HarfBuzz includes several APIs for working with general-purpose data that you may find convenient to leverage in your own software. They include set operations and integer-to-integer mapping operations.
HarfBuzz uses set operations for internal bookkeeping, such as when it collects all of the glyph IDs covered by a particular font feature. You can also use the set API to build sets, add and remove elements, test whether or not sets contain particular elements, or compute the unions, intersections, or differences between sets.
All set elements are integers (specifically, hb_codepoint_t 32-bit unsigned ints), and there are functions for fetching the minimum and maximum element from a set. The set API also includes some functions that might not be part of a generic set facility, such as the ability to add a contiguous range of integer elements to a set in bulk, and the ability to fetch the next-smallest or next-largest element.

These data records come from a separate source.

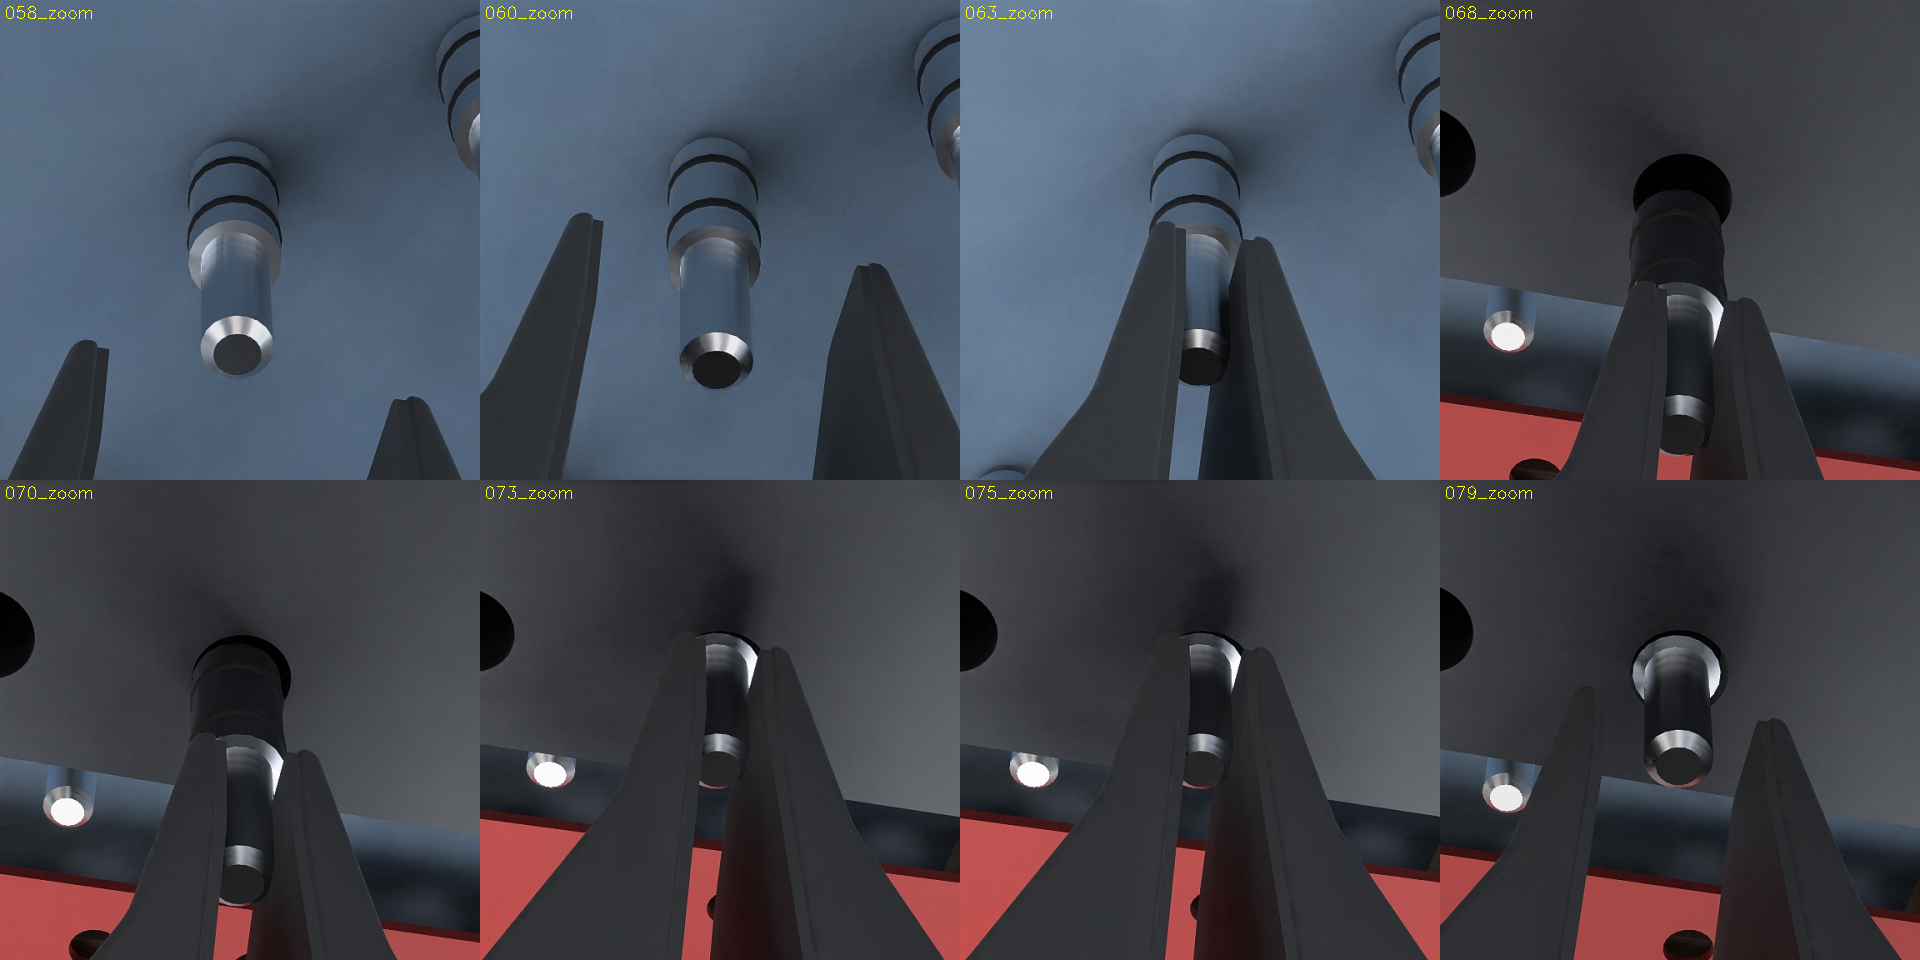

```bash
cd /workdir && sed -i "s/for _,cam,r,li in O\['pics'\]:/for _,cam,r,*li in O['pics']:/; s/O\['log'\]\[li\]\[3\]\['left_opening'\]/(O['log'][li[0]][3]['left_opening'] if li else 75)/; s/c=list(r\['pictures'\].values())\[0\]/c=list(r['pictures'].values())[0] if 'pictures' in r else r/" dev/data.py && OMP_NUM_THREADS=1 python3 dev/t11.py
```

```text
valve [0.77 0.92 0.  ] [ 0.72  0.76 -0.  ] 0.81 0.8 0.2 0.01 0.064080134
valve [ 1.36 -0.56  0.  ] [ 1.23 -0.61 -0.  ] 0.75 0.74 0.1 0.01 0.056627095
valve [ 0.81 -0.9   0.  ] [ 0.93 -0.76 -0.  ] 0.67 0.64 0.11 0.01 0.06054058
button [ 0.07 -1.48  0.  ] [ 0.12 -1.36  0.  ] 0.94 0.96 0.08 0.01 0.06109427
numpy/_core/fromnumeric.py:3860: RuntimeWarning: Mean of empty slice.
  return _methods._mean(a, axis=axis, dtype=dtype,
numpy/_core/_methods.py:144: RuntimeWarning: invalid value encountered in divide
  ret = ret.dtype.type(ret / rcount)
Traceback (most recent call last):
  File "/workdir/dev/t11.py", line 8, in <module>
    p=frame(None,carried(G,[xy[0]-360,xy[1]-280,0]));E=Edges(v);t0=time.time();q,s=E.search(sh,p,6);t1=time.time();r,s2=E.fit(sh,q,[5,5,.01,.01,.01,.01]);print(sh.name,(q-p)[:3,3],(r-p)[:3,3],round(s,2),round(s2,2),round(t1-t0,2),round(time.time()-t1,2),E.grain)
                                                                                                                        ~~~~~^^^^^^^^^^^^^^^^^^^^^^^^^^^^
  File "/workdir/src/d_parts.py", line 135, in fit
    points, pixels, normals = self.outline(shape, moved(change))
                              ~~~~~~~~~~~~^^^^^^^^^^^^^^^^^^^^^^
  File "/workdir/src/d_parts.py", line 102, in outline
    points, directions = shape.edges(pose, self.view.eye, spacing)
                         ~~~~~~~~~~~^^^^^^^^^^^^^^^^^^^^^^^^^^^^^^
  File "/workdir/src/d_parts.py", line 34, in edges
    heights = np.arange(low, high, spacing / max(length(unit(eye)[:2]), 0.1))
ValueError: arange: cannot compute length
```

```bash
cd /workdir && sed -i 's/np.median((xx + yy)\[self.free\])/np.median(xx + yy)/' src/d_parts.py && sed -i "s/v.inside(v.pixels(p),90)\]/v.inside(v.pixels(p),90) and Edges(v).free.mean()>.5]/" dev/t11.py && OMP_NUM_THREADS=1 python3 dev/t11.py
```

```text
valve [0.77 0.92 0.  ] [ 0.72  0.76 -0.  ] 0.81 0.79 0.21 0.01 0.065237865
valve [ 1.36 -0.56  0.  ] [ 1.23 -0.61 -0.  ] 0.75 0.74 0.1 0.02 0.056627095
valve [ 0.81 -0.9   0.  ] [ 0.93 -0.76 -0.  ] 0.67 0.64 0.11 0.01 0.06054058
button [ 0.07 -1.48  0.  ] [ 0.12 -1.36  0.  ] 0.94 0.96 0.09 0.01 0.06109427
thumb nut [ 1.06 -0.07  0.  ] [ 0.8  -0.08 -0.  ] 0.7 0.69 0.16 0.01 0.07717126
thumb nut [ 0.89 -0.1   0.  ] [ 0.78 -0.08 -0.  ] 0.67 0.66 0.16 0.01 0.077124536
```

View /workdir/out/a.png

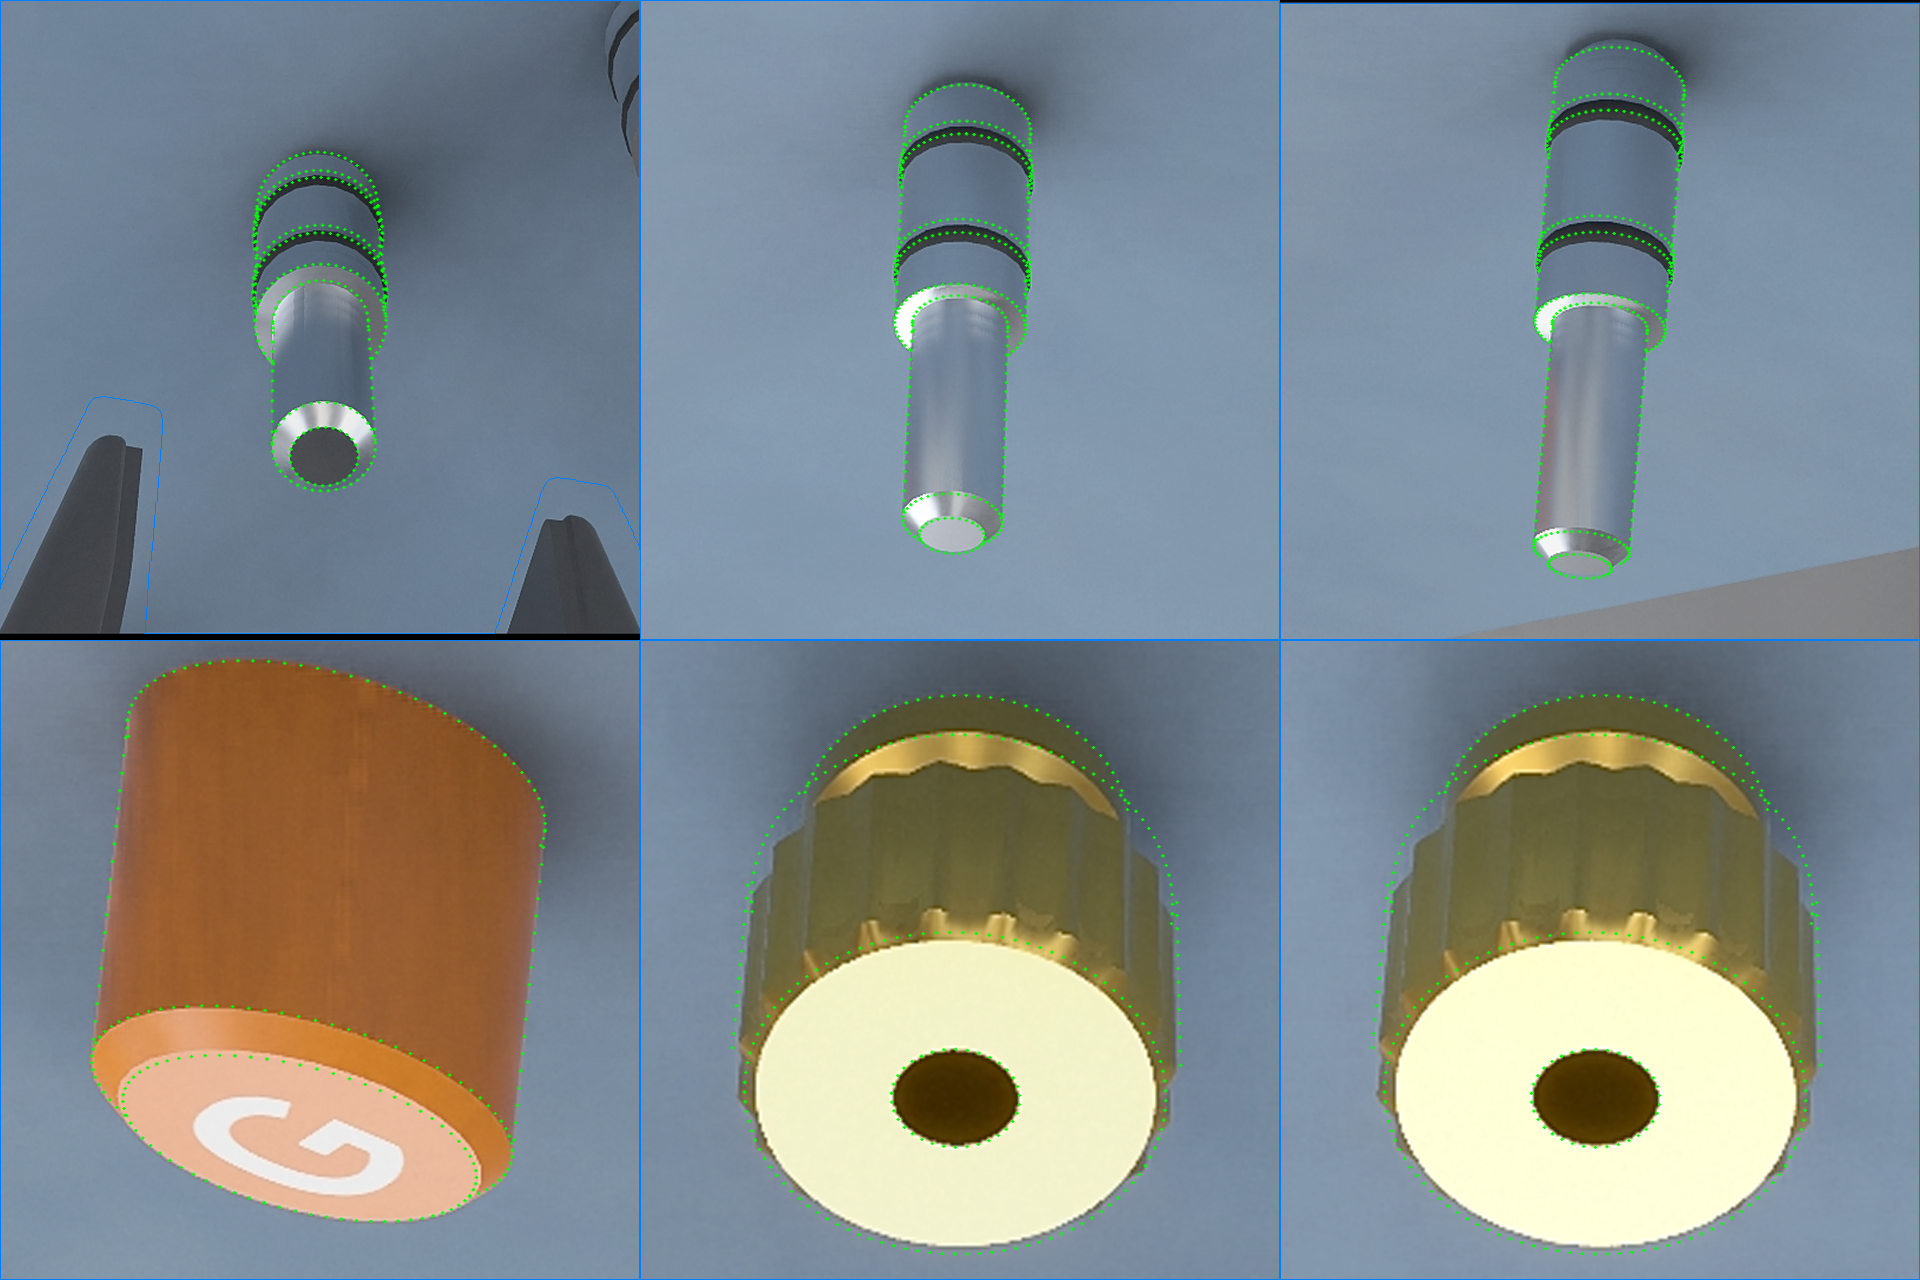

The HarfBuzz set API includes some conveniences as well. All
sets are lifecycle-managed, just like other HarfBuzz
objects. You increase the reference count on a set with
hb_set_reference()
and decrease it with
hb_set_destroy()
. You can also attach
user data to a set, just like you can to blobs, buffers, faces,
fonts, and other objects, and set destroy callbacks.
HarfBuzz also provides an API for keeping track of integer-to-integer mappings. As with the set API, each integer is stored as an unsigned 32-bit hb_codepoint_t element. Maps, like other objects, are reference counted with reference and destroy functions, and you can attach user data to them. The mapping operations include adding and deleting integer-to-integer key:value pairs to the map, testing for the presence of a key, fetching the population of the map, and so on.
There are several other internal HarfBuzz facilities that are exposed publicly and which you may want to take advantage of while processing text. HarfBuzz uses a common hb_tag_t for a variety of OpenType tag identifiers (for scripts, languages, font features, table names, variation-axis names, and more), and provides functions for converting strings to tags and vice-versa.
Finally, HarfBuzz also includes data type for Booleans, bit masks, and other simple types.